No que se refere à produção, o ponto é a desconexão de antigas cadeias globais de produção. Esse processo em realidade começou antes da pandemia, com políticas nacionais de reindustrialização, de reativação de setores industriais nacionais em alguns países. Em parte, isso foi viabilizado pela nova onda de inovações tecnológicas, apelidada de Economia 4.0. Só para dar um exemplo, se é possível produzir em escala eficiente com impressora em 3D, a questão do custo de mão de obra perde relevância para a localização de um setor de produção. Assim, esse movimento já estava em curso, embora de forma lenta e pouco explícito.

Com o Governo Trump nos EUA, esse processo foi assumido para alguns setores, afinal o voto do chamado “cinturão da ferrugem” havia sido importante no processo eleitoral e era preciso dar alguma resposta. Com a pandemia, o processo se fortaleceu e se acelerou, com a discussão do grau de importância estratégica de alguns setores. Alimentação, equipamentos hospitalares, produtos químicos e insumos farmacêuticos, e tantas outras coisas, deixavam a categoria de “commodities” e passavam a de produtos estratégicos. A guerra recolocou nesta categoria a questão da energia, vários minerais e ampliou a importância da chamada “soberania alimentar”.

O livre comércio é baseado na circulação de commodities que se diferenciam no mercado, nas vantagens comparativas, na livre circulação dos produtos. Se os produtos são estratégicos, então a localização de sua produção não é indiferente para os vários países. As cadeias de produção em que as várias etapas da produção tentam aproveitar as vantagens de localização para cada um dos insumos, globalizando a produção, retrocedem se produtos são estratégicos. A localização de sua produção não é neutra, colocando a ideia que alguns autores já chamam de “desglobalização”. Se a esse debate acrescentamos um pano de fundo de disputa hegemônica entre EUA e China, que ganha escala com a guerra na Ucrânia, está evidenciado o problema.

O ponto relativo ao mercado financeiro é a hegemonia do dólar estadunidense e dos mecanismos nas finanças internacionais que garantem essa hegemonia. Essa estruturação do sistema financeiro internacional, que vem ainda de Bretton Woods, desenhada antes do final da 2ª Guerra Mundial para funcionar na sequência, e que foi explicitada no início da década de 1970, quando o Governo Nixon nos EUA assumiu que o dólar estadunidense não tinha efetivamente lastro em ouro, serviu para azeitar o funcionamento da hegemonia dos EUA por cerca de 70 anos.

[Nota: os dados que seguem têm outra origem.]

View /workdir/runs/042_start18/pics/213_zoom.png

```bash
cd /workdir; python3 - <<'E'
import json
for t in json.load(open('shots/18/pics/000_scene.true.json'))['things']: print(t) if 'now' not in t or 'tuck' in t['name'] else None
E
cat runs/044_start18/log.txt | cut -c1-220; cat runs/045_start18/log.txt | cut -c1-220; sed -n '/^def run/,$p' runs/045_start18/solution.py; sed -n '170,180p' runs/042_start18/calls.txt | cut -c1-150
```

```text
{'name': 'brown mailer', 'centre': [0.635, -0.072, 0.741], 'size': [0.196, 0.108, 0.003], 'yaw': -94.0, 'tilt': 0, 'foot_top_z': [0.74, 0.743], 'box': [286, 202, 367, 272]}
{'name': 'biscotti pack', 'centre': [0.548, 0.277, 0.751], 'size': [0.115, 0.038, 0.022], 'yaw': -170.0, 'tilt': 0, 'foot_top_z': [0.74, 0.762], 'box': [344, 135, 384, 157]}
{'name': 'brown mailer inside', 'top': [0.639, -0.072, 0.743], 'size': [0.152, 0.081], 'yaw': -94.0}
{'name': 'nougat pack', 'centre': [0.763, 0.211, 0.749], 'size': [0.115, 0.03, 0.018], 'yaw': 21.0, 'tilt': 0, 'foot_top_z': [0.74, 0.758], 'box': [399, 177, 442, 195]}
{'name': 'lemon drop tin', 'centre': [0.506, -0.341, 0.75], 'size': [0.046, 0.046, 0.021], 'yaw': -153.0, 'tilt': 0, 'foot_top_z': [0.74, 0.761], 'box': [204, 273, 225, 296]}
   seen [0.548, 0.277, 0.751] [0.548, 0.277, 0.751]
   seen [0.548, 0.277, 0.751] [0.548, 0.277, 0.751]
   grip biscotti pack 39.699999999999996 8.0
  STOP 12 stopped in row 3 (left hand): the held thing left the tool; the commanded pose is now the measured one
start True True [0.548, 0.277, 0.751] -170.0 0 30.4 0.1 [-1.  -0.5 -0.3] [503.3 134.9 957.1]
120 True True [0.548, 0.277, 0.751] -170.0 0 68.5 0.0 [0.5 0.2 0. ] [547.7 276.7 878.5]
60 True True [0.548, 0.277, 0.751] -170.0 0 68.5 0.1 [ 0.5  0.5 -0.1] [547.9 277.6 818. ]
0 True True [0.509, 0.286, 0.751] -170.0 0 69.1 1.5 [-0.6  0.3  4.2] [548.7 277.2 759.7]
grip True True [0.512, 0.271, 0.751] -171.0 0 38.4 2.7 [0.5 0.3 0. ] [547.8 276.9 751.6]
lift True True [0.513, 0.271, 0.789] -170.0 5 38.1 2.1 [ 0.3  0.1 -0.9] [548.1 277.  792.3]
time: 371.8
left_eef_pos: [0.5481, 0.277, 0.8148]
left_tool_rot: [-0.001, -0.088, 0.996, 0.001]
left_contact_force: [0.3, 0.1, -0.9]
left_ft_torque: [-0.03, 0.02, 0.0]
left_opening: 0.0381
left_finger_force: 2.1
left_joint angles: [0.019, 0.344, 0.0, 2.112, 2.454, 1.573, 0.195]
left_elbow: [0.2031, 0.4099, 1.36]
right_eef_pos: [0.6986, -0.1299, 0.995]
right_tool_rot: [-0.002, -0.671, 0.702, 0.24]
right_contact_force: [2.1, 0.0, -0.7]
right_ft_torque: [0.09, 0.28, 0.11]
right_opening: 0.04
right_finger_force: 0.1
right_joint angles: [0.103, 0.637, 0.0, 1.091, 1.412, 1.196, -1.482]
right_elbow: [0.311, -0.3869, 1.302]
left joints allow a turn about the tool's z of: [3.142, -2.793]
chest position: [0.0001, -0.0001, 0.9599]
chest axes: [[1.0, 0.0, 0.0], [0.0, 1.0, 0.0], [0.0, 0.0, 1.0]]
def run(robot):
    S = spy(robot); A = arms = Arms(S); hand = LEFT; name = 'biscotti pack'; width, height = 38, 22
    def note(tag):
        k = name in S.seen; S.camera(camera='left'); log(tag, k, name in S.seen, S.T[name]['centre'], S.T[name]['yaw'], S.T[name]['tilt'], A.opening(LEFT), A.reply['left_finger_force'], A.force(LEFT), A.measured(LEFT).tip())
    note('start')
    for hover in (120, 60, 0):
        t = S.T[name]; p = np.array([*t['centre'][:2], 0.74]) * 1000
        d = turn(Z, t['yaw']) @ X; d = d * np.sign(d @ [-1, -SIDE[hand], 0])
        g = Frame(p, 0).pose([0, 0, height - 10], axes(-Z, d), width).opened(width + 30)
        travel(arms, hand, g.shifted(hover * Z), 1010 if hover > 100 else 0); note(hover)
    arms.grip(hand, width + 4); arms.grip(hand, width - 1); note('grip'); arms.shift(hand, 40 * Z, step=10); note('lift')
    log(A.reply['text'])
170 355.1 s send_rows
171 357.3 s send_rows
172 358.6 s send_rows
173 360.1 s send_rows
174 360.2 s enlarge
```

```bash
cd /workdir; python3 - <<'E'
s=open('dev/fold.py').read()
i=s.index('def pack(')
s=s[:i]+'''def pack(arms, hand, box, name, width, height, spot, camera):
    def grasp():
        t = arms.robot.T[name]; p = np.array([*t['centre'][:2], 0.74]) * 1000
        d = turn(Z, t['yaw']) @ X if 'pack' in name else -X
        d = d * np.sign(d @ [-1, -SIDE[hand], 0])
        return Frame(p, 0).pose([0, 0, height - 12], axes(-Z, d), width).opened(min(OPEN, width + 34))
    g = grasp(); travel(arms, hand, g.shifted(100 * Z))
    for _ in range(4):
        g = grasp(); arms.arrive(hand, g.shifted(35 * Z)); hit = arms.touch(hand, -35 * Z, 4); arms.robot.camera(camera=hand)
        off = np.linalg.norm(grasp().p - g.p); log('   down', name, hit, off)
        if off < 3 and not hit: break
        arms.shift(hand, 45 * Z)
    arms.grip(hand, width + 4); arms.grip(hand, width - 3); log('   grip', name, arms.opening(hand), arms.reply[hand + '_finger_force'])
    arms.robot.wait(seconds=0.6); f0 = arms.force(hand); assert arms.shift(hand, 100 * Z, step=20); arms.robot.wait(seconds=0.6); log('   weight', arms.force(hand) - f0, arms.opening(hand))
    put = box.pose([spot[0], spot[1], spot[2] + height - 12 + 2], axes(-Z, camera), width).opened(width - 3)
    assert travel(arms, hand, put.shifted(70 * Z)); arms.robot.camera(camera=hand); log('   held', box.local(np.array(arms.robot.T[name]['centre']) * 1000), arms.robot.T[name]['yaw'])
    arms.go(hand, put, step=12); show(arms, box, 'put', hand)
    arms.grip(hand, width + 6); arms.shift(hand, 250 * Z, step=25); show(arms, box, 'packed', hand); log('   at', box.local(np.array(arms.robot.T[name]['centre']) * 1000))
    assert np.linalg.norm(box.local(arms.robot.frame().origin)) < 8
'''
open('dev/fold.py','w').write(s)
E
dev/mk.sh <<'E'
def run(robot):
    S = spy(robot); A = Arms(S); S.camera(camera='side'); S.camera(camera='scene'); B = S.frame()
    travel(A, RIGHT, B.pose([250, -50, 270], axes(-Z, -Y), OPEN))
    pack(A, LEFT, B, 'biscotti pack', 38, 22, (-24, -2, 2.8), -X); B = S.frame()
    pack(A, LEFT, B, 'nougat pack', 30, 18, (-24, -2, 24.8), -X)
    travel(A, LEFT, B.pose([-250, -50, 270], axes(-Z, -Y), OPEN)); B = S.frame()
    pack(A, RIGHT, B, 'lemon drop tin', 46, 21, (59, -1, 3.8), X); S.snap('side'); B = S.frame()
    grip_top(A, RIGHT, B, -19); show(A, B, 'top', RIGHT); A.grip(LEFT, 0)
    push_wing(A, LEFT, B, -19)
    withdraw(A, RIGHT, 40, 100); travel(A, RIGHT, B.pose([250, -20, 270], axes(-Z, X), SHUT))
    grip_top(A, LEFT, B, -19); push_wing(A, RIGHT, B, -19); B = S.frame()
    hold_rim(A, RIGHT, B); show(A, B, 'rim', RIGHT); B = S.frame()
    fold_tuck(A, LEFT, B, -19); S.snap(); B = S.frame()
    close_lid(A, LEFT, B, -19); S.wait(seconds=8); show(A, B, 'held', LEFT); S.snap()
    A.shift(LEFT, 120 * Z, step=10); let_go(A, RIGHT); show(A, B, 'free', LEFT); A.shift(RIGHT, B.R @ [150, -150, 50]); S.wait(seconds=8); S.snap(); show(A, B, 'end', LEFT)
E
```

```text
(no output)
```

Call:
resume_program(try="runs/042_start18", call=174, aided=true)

A utilização, entretanto, desses mecanismos financeiros para viabilizar sanções aos russos (já havia acontecido antes com países menores, como Iraque, mas nunca na escala atual e em relação a um país da importância da Rússia – só para lembrar, membro do G20, estrutura construída a partir de 2008 entre as principais economias para tentar administrar uma grande crise financeira no coração do capitalismo mundial, onde vários dos países, Rússia inclusive, contribuíram com recursos para tentar contornar a crise) deixou até setores conservadores e defensores do status quo da hegemonia financeira dos EUA de cabelos em pé – afinal, se os mecanismos viram “armas” de guerra, por que o conjunto de países deve acreditar e continuar apostando neles como apenas “mecanismos financeiros neutros”? Os países começam a articular saídas, que passam por estruturar mecanismos alternativos, multilaterais, regionais ou bilaterais, de modo a não depender dos canais que sancionam a hegemonia estadunidense.

Essas coisas são simples? Não. São instantâneas? Tão pouco. Mas estamos começando a ver, adentrando a terceira década do novo século, processos que talvez na virada do século fossem inimagináveis, quando a aposta geral era no aprofundamento da globalização.